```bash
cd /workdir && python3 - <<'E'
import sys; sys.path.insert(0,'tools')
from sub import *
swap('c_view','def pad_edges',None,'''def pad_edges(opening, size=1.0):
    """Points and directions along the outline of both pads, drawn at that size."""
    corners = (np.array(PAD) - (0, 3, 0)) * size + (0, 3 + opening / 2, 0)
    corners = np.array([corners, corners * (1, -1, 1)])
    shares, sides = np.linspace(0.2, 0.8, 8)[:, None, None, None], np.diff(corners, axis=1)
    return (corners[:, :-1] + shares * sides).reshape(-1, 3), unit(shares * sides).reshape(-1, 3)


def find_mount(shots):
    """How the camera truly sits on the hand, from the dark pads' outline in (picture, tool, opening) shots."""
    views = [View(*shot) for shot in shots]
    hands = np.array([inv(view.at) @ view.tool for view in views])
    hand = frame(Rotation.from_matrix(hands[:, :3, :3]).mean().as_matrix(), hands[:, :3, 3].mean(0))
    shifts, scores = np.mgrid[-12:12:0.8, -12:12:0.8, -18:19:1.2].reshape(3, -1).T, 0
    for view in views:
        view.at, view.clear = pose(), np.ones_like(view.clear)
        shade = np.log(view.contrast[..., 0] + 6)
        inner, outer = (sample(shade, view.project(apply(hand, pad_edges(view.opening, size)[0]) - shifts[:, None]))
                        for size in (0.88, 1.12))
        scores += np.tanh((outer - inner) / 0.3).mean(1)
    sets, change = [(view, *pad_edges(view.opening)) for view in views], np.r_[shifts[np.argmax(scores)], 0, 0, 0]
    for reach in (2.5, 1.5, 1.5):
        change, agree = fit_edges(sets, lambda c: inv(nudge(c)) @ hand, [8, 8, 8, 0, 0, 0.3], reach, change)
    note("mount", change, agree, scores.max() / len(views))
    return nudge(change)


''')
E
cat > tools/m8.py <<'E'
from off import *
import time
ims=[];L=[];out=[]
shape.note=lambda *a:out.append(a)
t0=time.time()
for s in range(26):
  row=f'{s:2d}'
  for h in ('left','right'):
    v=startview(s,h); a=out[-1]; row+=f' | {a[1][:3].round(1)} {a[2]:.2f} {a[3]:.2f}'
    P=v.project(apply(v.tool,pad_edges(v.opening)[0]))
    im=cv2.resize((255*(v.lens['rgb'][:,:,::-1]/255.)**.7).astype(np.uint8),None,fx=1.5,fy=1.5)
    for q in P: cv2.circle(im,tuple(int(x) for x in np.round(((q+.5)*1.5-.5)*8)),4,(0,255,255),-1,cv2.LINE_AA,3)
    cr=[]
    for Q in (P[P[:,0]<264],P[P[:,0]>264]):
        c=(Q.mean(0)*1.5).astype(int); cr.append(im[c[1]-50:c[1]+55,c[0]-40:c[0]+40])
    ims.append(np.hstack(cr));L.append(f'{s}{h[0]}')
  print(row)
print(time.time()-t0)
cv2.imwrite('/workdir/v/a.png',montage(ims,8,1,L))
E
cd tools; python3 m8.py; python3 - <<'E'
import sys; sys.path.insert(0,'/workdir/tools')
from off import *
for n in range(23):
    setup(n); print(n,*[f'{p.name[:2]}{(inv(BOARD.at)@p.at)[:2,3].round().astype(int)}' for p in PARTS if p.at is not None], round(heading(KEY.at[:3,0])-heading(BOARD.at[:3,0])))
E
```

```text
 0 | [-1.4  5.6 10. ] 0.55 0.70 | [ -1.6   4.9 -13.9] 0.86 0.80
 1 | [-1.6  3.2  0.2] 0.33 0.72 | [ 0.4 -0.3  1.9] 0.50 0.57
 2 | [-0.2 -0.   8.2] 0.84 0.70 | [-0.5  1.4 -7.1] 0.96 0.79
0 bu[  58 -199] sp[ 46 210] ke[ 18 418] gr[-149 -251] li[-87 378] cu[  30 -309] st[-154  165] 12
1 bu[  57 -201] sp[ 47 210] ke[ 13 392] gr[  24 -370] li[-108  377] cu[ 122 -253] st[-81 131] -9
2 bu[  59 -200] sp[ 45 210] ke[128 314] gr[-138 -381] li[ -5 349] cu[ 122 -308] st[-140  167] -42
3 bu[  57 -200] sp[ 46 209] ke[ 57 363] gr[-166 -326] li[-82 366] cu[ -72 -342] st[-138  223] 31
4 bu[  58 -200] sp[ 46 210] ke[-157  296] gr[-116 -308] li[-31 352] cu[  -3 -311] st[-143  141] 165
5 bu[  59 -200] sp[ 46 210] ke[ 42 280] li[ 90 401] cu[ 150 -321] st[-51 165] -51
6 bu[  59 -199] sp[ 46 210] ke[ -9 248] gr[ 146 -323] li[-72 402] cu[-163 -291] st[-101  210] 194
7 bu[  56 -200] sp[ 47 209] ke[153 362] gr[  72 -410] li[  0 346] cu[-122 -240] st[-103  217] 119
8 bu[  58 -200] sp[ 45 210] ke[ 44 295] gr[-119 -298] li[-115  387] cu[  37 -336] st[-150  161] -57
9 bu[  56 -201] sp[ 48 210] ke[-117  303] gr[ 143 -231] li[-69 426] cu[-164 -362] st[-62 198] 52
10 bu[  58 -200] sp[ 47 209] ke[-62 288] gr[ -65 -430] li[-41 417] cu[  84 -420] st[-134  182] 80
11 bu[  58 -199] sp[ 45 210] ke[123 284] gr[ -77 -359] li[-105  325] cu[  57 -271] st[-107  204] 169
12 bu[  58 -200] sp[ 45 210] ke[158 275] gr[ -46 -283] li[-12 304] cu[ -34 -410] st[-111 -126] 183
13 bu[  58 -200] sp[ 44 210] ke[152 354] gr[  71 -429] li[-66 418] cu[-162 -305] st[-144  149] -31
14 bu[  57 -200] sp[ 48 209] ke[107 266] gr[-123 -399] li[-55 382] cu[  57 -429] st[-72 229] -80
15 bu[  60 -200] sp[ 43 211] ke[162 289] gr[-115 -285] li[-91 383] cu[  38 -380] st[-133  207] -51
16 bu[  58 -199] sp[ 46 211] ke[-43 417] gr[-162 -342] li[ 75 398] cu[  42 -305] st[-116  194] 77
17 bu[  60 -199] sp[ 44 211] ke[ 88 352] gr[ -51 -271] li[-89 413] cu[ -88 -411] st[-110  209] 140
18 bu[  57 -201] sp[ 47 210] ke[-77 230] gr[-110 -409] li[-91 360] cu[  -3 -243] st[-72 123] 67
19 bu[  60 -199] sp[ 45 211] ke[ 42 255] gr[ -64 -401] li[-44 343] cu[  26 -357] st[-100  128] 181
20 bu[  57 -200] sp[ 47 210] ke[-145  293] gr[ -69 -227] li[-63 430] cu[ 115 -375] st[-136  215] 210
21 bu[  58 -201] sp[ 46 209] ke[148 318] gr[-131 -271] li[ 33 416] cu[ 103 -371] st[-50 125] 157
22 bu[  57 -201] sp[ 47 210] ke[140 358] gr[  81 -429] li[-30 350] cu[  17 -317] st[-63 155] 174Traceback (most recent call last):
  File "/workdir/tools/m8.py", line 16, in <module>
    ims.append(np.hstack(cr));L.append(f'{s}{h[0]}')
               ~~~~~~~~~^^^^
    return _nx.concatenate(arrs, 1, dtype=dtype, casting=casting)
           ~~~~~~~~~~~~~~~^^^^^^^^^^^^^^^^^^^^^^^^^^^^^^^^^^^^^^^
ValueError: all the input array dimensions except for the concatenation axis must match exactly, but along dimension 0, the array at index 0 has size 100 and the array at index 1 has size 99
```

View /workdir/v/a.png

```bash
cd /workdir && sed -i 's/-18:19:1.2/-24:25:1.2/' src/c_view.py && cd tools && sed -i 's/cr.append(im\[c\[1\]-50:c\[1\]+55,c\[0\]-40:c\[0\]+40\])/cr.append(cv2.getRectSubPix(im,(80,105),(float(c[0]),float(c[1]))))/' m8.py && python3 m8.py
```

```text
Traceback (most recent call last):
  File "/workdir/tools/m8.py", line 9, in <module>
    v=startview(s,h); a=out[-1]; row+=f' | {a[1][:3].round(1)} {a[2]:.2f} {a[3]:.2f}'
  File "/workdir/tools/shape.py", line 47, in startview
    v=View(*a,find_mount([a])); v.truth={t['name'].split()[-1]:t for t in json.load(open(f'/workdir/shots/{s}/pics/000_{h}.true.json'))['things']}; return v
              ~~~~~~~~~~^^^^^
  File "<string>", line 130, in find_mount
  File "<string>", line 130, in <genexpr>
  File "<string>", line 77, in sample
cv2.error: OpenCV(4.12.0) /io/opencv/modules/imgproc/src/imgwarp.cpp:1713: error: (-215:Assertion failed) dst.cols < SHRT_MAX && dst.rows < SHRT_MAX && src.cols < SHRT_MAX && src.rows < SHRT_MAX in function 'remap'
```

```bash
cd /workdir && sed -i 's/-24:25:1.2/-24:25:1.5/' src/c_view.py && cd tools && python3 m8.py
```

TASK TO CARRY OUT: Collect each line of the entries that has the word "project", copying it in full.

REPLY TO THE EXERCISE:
        inner, outer = (sample(shade, view.project(apply(hand, pad_edges(view.opening, size)[0]) - shifts[:, None]))
    P=v.project(apply(v.tool,pad_edges(v.opening)[0]))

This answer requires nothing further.